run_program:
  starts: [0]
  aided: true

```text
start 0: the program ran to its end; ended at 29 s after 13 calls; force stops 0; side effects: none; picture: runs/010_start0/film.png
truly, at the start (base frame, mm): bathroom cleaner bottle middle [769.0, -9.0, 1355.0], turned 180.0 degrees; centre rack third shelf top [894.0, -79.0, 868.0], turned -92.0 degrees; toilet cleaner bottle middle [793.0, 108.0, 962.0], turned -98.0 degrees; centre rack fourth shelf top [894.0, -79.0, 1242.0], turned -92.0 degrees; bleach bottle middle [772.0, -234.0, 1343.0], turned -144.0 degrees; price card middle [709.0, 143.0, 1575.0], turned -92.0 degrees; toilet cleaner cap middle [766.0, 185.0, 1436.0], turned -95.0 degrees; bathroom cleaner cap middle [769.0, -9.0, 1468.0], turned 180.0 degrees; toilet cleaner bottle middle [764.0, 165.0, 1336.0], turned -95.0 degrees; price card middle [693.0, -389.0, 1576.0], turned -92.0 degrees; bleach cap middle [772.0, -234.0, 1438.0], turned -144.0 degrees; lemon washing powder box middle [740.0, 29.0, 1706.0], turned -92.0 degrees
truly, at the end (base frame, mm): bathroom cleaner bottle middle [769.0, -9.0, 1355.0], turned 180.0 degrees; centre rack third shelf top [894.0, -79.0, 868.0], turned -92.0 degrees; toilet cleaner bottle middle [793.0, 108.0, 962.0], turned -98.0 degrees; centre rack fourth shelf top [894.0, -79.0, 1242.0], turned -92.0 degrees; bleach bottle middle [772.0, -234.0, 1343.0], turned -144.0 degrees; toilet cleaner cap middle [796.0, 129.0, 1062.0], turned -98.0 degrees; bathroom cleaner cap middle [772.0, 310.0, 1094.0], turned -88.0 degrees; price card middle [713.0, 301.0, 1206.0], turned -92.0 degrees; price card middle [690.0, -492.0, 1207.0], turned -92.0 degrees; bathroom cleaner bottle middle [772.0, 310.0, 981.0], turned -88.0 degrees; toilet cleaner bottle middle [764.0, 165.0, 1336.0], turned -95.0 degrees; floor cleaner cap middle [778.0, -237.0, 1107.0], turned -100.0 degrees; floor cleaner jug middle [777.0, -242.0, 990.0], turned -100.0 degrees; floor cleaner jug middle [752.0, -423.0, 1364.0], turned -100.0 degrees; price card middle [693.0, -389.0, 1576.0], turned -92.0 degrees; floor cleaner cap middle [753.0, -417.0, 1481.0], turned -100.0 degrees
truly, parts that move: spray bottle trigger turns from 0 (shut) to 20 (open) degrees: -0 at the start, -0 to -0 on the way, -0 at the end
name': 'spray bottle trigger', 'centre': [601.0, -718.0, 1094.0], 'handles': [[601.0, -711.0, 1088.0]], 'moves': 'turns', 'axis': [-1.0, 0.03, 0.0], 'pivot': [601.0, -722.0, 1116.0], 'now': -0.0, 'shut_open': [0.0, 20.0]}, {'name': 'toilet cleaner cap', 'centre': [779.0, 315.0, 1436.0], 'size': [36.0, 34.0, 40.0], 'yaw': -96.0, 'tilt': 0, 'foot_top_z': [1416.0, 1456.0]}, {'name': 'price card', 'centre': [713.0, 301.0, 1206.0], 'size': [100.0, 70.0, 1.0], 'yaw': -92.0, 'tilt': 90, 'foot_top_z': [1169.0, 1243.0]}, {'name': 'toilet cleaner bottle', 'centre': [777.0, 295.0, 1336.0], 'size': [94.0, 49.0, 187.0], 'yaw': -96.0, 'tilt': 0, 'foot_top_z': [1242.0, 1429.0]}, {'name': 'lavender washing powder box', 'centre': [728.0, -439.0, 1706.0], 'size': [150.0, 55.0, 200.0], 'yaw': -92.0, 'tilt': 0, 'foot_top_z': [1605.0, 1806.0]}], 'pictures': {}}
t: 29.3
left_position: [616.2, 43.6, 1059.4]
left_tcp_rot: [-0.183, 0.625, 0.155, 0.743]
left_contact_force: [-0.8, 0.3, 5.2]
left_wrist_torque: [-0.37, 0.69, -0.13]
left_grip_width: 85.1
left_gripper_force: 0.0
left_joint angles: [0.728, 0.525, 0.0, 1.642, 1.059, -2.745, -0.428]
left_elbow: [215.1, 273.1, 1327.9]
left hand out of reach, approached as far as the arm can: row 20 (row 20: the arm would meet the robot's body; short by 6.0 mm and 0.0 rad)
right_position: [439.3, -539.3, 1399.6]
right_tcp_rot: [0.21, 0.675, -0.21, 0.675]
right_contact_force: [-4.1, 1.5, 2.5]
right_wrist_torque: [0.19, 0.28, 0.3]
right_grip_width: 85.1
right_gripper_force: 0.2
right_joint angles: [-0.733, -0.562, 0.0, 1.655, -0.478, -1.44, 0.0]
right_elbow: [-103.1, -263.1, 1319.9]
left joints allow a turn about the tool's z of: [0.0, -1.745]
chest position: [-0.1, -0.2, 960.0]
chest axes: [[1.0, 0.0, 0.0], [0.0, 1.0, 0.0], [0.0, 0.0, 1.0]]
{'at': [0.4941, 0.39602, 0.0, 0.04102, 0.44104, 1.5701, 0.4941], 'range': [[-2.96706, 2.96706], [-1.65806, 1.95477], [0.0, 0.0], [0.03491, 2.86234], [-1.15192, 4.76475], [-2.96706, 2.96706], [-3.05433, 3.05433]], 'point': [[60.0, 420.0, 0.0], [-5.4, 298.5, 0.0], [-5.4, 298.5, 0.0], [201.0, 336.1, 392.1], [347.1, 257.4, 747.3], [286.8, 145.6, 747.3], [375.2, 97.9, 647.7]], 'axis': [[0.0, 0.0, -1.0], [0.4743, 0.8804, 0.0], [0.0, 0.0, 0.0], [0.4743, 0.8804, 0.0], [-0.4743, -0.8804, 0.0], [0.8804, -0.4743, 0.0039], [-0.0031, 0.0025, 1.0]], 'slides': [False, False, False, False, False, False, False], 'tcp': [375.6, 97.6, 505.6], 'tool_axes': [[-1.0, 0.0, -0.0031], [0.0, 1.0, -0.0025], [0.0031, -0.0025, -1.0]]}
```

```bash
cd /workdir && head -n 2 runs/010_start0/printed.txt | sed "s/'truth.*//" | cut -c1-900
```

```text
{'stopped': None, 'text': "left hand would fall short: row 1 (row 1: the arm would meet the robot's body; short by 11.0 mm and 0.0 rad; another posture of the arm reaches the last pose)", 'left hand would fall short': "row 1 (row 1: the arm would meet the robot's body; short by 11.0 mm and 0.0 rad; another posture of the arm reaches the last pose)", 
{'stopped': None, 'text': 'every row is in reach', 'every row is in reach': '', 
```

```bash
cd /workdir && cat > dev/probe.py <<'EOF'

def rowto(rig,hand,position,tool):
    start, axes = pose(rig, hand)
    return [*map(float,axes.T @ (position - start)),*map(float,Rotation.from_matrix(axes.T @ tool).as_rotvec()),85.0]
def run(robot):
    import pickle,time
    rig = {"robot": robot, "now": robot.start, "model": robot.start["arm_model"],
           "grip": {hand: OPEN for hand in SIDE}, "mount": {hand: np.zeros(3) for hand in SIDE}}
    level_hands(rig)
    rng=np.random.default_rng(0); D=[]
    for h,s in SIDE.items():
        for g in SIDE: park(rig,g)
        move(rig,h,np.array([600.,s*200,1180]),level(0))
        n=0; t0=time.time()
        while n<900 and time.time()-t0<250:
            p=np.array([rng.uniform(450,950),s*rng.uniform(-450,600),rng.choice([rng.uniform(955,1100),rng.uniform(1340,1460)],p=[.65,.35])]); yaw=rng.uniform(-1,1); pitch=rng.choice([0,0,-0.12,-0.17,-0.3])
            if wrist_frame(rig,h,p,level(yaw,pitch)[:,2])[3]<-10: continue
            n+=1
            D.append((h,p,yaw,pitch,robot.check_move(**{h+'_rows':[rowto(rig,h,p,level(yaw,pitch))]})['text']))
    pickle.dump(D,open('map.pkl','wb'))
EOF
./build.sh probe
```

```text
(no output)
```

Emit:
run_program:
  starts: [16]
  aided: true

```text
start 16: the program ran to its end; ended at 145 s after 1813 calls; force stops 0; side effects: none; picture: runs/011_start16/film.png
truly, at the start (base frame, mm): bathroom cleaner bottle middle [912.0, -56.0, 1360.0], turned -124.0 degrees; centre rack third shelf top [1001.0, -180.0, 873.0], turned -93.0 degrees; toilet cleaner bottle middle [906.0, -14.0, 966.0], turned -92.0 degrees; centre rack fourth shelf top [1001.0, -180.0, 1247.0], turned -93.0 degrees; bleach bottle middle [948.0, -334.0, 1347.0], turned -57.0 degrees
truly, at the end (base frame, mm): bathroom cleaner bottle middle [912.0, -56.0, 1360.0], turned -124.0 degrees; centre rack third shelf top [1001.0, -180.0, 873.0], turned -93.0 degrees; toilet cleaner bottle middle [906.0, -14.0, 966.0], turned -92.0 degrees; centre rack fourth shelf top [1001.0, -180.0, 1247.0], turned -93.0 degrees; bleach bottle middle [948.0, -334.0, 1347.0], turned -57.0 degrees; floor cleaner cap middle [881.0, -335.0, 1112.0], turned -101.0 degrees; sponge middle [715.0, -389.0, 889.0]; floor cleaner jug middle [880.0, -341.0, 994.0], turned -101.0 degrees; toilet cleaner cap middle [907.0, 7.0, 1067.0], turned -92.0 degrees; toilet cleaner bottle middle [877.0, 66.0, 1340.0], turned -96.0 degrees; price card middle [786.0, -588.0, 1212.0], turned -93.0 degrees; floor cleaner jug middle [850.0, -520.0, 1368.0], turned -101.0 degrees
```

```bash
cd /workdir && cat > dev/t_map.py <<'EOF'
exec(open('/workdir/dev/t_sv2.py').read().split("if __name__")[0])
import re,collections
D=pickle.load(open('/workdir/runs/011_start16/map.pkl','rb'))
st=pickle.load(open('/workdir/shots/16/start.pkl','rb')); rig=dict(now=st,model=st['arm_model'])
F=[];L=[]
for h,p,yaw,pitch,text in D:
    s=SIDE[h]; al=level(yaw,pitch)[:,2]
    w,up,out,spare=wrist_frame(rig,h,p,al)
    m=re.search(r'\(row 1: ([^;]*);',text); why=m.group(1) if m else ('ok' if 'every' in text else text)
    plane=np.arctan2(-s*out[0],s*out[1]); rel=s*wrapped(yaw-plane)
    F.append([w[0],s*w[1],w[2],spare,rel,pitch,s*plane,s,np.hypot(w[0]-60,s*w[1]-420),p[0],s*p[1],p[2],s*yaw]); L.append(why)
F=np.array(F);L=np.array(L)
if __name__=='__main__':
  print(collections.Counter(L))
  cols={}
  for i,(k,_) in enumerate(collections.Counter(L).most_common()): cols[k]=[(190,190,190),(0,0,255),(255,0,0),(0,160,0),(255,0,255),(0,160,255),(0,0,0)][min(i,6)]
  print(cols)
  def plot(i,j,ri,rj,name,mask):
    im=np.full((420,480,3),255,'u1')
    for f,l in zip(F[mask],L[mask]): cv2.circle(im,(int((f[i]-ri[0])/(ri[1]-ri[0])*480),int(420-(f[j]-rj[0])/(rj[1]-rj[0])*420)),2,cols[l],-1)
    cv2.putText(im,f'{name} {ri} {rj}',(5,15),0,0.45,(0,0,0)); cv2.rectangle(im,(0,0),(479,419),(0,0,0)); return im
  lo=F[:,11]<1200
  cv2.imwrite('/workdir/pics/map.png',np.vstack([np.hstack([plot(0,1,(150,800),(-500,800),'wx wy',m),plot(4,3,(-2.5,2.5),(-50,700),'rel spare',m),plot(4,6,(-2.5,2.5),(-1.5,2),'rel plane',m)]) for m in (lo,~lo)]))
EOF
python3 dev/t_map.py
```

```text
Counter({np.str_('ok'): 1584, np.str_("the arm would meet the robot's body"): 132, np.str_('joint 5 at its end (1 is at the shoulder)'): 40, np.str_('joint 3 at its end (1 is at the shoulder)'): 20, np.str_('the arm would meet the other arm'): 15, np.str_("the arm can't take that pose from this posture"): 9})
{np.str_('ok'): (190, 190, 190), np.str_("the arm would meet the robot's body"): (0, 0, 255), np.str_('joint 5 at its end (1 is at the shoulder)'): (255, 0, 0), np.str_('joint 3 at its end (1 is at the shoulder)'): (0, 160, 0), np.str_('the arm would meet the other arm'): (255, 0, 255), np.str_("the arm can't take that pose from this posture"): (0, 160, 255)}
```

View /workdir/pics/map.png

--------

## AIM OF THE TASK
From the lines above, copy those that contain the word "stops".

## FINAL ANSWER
start 0: the program ran to its end; ended at 29 s after 13 calls; force stops 0; side effects: none; picture: runs/010_start0/film.png
start 16: the program ran to its end; ended at 145 s after 1813 calls; force stops 0; side effects: none; picture: runs/011_start16/film.png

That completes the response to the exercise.